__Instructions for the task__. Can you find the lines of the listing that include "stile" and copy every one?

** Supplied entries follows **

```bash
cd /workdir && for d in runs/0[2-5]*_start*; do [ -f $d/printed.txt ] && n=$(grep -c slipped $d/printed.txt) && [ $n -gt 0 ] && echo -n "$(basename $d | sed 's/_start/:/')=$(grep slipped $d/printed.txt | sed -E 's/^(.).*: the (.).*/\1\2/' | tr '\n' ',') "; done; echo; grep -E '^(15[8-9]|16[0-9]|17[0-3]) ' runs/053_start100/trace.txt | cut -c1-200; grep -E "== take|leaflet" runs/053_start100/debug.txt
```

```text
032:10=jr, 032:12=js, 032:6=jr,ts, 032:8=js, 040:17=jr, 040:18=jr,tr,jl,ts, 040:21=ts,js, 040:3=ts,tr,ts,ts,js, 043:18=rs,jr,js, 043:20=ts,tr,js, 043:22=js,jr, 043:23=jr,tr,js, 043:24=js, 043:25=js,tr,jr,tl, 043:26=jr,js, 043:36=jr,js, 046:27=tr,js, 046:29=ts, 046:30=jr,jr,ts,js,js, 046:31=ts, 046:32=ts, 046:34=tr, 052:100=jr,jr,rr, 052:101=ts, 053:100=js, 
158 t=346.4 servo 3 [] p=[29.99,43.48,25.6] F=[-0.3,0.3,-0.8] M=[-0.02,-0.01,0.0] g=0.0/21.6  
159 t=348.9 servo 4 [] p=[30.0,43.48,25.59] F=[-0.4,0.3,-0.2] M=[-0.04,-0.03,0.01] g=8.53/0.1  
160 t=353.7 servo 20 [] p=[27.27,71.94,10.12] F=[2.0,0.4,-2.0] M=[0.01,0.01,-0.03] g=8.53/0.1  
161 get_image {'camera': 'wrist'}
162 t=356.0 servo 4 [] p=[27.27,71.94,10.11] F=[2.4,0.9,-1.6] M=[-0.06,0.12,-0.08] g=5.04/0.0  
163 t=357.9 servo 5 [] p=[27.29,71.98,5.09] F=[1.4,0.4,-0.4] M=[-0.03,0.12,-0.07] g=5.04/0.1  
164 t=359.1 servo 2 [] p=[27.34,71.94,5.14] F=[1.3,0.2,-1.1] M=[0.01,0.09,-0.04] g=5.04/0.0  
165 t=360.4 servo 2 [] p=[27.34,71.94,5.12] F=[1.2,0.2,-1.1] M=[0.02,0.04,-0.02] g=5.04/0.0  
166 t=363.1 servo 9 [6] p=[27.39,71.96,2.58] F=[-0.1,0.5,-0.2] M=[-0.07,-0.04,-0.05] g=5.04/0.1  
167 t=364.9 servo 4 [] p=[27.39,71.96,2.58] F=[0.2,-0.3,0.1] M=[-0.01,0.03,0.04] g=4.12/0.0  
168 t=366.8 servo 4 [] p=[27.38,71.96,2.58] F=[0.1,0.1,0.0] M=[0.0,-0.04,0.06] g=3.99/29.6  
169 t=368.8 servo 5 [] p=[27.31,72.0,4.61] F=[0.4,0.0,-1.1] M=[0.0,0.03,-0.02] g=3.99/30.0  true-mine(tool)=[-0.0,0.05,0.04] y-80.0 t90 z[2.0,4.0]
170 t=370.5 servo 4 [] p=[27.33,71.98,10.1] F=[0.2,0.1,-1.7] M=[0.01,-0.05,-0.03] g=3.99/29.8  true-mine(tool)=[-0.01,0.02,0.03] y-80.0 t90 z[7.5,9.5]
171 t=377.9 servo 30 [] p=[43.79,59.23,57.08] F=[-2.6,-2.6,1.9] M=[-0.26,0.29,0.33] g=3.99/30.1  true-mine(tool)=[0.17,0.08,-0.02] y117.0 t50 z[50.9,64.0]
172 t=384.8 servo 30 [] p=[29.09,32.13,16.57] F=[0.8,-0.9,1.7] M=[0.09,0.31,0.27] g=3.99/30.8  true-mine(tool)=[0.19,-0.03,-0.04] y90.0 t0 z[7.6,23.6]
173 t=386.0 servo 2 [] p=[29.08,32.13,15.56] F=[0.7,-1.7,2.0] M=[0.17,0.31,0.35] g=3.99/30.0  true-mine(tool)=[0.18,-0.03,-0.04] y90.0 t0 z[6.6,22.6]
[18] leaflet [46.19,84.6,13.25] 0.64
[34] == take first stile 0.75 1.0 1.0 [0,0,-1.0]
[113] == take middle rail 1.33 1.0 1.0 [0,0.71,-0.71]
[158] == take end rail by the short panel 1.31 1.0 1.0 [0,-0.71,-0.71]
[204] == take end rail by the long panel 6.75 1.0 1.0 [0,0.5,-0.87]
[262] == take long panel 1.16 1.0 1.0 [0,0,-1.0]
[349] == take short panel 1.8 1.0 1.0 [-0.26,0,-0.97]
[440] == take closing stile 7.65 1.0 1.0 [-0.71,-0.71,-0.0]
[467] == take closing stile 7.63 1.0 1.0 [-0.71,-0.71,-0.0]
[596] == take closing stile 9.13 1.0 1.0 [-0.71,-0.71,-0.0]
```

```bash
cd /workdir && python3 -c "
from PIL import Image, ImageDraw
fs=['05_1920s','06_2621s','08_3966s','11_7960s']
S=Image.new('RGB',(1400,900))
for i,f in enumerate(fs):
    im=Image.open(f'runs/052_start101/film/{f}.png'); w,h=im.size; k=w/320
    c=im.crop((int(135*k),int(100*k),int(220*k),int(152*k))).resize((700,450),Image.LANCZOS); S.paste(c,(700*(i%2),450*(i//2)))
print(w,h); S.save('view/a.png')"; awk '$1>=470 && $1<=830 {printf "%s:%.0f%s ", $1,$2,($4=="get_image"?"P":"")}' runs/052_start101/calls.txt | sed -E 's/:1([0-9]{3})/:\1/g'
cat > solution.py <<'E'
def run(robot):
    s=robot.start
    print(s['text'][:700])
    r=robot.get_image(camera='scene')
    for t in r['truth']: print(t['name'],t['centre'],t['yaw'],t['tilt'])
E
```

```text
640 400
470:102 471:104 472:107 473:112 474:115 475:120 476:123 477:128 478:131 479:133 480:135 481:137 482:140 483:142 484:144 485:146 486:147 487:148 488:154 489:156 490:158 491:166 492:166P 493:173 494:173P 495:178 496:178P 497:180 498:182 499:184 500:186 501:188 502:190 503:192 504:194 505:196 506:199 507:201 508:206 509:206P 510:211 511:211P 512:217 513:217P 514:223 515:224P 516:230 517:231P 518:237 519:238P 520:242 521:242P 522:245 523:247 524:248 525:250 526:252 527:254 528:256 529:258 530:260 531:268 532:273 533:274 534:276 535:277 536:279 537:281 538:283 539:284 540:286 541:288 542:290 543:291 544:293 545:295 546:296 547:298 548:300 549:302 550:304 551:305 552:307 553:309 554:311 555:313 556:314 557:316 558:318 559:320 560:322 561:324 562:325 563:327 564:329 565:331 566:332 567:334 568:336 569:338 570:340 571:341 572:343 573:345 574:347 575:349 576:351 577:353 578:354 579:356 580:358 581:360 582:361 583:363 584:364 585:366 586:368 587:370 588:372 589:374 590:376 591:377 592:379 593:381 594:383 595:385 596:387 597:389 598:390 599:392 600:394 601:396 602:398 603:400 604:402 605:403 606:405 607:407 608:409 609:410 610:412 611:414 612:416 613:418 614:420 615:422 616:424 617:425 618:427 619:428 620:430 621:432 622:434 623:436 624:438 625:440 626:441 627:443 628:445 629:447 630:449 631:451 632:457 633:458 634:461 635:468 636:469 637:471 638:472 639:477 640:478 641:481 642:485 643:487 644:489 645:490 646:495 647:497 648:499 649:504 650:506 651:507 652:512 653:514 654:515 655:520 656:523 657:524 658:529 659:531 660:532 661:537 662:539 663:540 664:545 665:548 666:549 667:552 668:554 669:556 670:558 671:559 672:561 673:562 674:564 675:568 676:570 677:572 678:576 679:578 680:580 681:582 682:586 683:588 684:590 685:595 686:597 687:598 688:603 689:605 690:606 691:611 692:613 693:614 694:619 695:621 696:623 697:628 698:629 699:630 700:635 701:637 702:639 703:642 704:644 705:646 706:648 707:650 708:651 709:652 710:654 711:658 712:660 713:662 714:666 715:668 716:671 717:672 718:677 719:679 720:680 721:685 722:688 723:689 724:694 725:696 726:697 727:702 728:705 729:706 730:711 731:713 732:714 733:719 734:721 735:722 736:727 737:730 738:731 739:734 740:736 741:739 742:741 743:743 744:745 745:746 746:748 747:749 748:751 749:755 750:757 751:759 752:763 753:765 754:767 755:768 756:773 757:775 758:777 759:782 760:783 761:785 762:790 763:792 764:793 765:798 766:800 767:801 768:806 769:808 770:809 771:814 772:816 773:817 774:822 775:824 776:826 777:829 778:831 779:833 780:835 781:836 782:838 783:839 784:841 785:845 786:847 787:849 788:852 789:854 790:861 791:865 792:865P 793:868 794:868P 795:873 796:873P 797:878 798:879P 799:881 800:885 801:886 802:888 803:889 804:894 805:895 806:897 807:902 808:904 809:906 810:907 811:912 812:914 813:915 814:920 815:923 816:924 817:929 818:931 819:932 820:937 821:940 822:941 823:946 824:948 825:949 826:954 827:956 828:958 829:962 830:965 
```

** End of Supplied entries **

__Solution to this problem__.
[34] == take first stile 0.75 1.0 1.0 [0,0,-1.0]
[440] == take closing stile 7.65 1.0 1.0 [-0.71,-0.71,-0.0]
[467] == take closing stile 7.63 1.0 1.0 [-0.71,-0.71,-0.0]
[596] == take closing stile 9.13 1.0 1.0 [-0.71,-0.71,-0.0]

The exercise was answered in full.